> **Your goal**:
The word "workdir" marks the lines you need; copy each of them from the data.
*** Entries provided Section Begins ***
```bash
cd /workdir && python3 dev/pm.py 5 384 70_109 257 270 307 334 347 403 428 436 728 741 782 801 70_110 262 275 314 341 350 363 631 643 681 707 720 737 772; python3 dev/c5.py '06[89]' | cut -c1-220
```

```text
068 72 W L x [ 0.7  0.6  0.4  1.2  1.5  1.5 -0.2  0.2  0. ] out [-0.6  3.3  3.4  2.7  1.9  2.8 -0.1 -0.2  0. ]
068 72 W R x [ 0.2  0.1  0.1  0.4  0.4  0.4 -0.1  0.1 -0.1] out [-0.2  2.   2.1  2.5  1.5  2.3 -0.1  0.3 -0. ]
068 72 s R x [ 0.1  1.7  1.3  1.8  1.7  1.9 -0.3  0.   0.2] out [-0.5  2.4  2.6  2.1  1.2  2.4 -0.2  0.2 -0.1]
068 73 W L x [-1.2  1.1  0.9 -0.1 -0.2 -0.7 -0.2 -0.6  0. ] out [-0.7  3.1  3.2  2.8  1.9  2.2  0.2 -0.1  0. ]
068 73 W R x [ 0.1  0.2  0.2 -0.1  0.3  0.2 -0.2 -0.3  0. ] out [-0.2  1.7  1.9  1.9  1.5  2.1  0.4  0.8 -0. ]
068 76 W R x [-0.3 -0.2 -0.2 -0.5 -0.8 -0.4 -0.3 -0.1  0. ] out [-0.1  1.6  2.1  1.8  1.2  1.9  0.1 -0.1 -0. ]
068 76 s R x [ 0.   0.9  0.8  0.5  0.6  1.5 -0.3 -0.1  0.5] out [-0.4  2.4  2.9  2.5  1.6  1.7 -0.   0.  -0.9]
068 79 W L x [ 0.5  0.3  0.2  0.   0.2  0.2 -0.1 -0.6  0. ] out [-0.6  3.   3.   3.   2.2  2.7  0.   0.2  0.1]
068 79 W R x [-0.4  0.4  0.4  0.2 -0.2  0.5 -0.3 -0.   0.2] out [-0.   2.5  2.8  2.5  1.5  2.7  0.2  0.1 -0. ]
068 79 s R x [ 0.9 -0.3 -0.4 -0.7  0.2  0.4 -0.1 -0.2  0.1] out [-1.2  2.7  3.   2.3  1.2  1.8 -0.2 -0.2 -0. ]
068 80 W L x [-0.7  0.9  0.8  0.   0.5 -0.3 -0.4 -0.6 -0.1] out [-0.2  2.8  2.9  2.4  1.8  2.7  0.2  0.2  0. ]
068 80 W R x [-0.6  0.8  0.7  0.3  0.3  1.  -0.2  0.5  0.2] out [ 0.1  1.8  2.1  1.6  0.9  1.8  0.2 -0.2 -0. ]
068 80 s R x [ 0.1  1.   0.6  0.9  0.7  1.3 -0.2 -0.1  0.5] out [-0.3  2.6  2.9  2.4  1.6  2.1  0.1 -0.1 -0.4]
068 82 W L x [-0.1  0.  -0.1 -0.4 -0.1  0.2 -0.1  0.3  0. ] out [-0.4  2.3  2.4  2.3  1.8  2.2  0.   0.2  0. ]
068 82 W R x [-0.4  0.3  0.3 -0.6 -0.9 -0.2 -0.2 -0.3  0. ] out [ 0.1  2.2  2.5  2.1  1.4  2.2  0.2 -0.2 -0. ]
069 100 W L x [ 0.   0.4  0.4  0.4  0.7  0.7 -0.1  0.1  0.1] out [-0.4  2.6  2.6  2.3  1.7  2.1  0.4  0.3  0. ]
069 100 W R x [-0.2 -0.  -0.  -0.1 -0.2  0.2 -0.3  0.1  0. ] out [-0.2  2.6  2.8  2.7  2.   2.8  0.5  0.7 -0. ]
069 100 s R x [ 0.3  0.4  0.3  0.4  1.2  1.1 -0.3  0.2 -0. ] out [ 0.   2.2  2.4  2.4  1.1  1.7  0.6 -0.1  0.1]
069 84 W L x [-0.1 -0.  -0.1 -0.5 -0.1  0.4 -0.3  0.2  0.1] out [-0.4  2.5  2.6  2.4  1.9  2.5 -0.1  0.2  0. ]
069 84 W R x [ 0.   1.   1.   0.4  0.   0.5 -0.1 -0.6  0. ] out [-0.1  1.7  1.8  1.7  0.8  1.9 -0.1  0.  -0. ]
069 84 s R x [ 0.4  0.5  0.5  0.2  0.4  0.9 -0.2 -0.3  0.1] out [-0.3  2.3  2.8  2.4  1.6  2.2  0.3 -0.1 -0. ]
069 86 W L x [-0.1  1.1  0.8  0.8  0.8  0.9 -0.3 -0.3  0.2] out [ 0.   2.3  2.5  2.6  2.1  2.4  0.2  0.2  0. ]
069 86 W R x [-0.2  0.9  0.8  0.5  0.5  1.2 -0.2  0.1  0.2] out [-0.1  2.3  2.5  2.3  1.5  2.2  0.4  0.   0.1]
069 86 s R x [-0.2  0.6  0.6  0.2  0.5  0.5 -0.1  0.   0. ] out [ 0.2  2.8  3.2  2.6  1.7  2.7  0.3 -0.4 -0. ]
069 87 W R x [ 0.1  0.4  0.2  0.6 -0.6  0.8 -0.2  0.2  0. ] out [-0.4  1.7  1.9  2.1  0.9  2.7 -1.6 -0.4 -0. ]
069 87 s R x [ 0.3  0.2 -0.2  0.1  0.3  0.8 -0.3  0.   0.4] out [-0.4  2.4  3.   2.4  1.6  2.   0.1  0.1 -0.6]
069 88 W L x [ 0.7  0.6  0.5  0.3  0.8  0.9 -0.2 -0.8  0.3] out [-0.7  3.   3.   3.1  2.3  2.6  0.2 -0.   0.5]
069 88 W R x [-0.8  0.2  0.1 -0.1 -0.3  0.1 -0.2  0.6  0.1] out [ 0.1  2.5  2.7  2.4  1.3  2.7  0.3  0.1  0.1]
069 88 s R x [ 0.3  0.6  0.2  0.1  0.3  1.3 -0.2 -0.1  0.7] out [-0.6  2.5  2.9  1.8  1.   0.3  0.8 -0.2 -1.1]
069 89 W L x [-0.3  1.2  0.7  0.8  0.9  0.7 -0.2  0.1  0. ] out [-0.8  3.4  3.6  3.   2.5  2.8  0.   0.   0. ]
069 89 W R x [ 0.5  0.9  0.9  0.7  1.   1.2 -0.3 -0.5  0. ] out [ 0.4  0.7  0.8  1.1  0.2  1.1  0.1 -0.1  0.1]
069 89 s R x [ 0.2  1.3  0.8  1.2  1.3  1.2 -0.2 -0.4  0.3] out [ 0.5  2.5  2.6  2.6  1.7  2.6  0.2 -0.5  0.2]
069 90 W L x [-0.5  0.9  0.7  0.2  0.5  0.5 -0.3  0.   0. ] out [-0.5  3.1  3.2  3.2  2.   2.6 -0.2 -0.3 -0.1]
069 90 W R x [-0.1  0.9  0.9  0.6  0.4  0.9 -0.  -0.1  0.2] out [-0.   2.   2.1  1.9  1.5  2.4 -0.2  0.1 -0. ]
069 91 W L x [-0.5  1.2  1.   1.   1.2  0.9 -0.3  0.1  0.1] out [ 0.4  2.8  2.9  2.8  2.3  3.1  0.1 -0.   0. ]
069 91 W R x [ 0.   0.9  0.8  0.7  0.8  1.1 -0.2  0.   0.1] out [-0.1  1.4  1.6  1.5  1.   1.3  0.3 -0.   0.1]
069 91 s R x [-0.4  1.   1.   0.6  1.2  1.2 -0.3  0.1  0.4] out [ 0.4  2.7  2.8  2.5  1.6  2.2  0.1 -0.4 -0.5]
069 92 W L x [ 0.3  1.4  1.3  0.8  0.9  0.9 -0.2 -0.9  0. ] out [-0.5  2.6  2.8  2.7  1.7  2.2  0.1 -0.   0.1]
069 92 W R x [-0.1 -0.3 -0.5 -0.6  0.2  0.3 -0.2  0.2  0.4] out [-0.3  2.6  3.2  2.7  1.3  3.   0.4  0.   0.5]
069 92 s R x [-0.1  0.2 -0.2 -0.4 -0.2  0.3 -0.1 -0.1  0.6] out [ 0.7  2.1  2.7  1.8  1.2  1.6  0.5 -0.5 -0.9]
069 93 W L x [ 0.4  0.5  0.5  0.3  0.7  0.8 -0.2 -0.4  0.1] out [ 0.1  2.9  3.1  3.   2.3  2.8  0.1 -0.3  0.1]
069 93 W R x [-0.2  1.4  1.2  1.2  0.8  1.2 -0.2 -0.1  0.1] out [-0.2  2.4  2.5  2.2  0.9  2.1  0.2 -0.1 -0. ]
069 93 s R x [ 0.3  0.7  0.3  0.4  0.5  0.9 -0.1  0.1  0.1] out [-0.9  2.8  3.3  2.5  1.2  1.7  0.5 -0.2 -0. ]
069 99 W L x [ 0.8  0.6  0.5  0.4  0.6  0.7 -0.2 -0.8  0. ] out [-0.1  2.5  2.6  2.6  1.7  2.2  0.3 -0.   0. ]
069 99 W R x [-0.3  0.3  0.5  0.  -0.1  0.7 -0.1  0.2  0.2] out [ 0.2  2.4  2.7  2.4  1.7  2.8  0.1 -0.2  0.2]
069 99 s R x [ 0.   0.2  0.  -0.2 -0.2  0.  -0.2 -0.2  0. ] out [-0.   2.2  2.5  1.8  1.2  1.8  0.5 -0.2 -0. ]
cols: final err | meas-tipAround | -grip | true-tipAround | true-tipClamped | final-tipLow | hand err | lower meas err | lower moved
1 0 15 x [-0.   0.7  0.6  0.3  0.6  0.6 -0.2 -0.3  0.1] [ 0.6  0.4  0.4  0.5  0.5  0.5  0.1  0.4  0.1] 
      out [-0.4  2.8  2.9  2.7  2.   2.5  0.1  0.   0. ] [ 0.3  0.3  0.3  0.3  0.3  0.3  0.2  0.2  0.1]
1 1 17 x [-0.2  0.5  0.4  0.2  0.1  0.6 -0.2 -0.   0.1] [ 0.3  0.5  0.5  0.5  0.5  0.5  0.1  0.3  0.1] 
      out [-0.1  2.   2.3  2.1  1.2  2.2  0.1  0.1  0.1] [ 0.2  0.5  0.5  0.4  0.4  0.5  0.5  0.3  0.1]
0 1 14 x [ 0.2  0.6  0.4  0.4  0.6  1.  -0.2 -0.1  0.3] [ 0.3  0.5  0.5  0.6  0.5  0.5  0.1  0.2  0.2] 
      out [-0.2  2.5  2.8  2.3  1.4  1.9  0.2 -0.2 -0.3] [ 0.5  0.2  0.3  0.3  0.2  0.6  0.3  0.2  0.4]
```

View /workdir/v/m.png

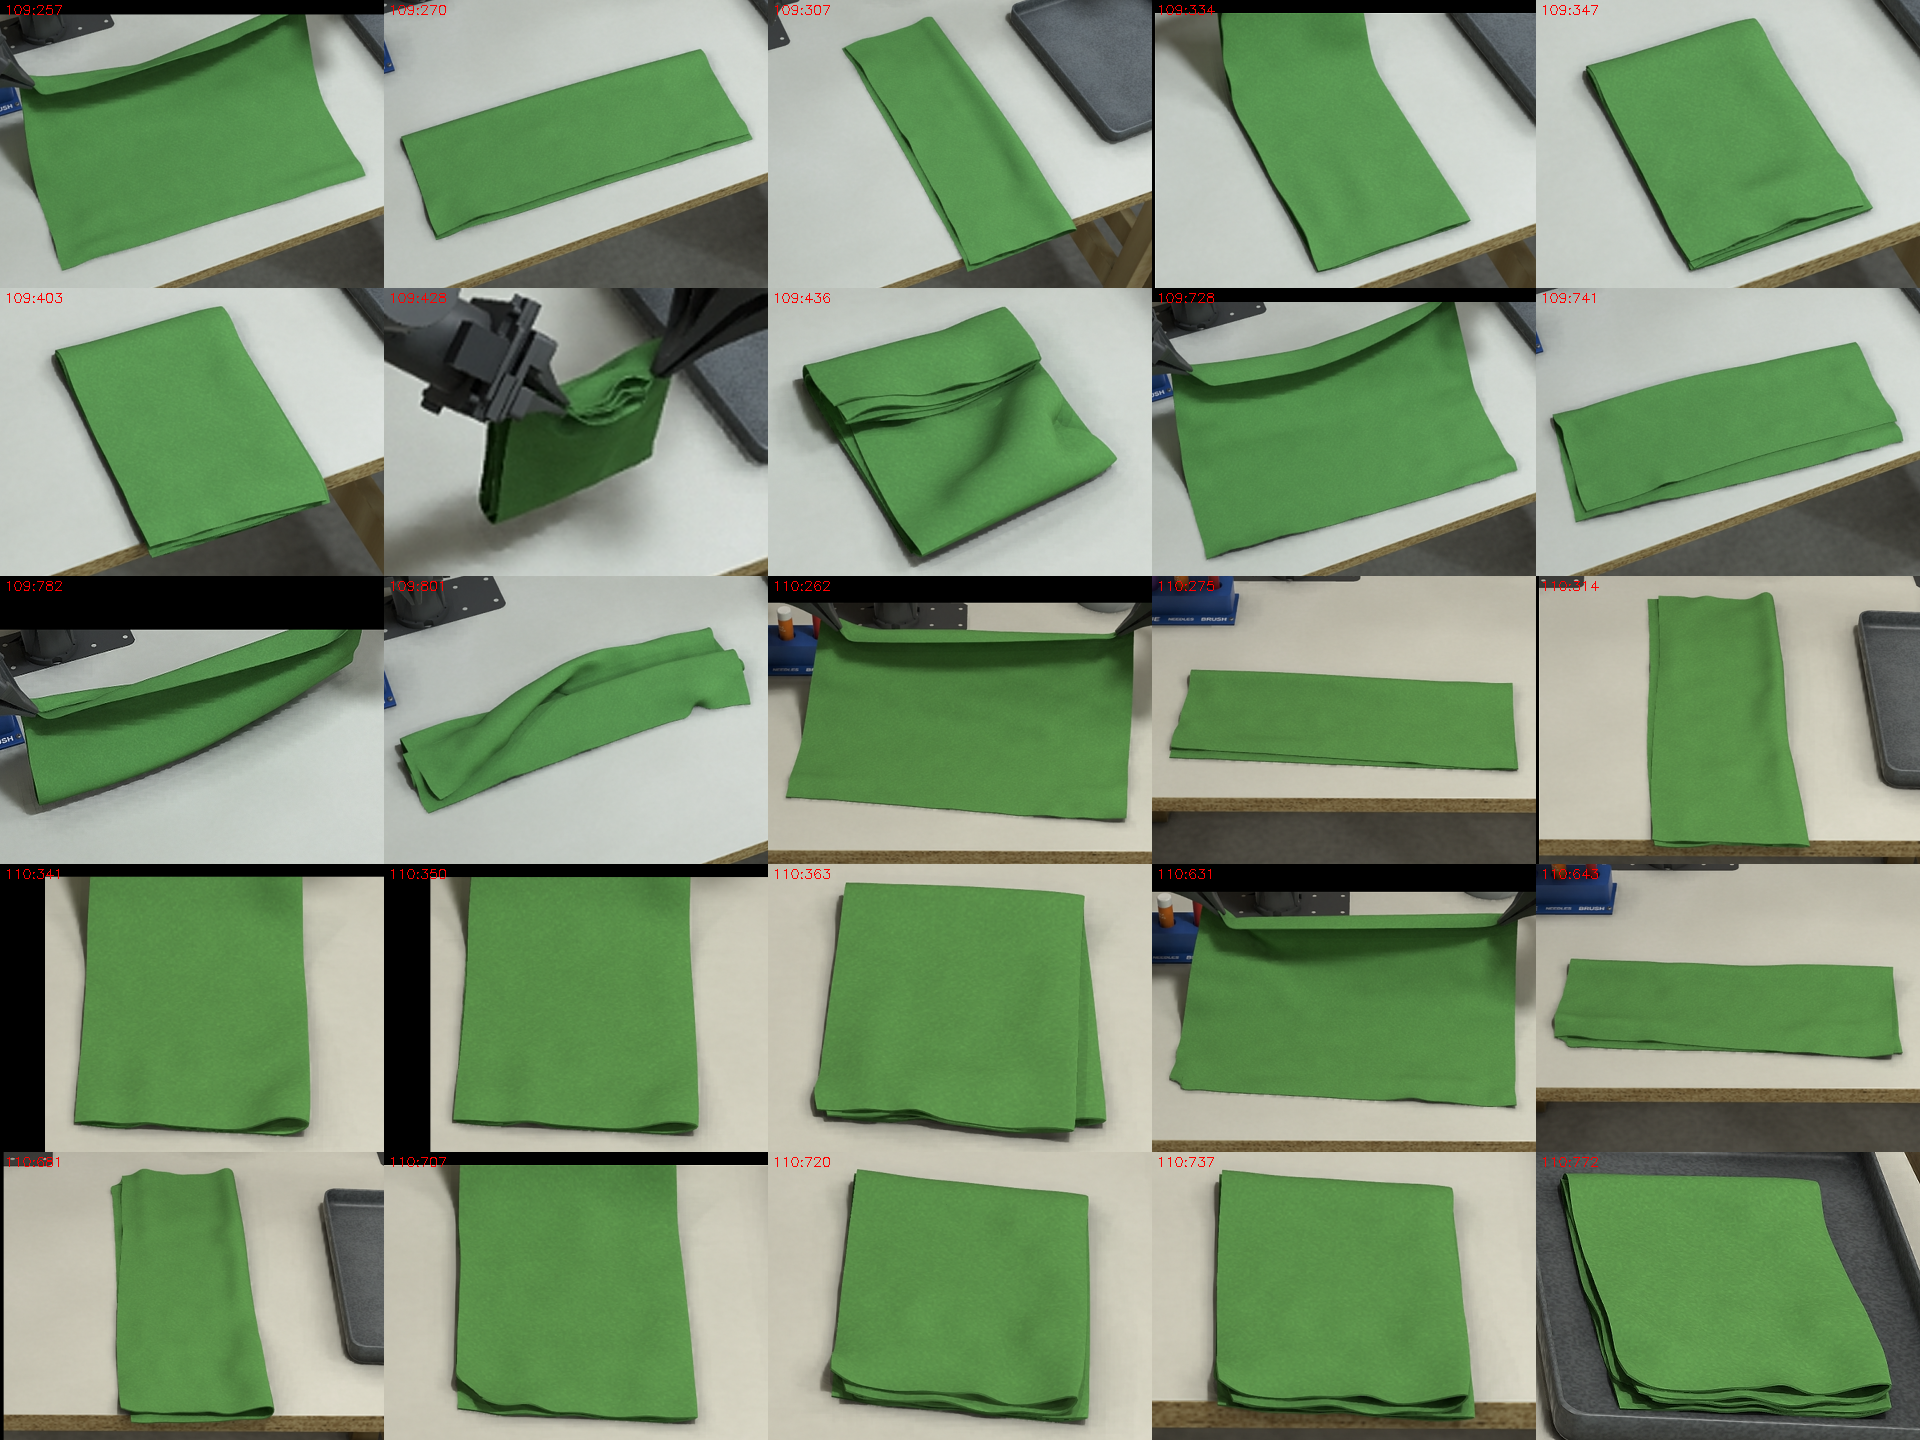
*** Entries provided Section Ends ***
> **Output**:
cd /workdir && python3 dev/pm.py 5 384 70_109 257 270 307 334 347 403 428 436 728 741 782 801 70_110 262 275 314 341 350 363 631 643 681 707 720 737 772; python3 dev/c5.py '06[89]' | cut -c1-220
View /workdir/v/m.png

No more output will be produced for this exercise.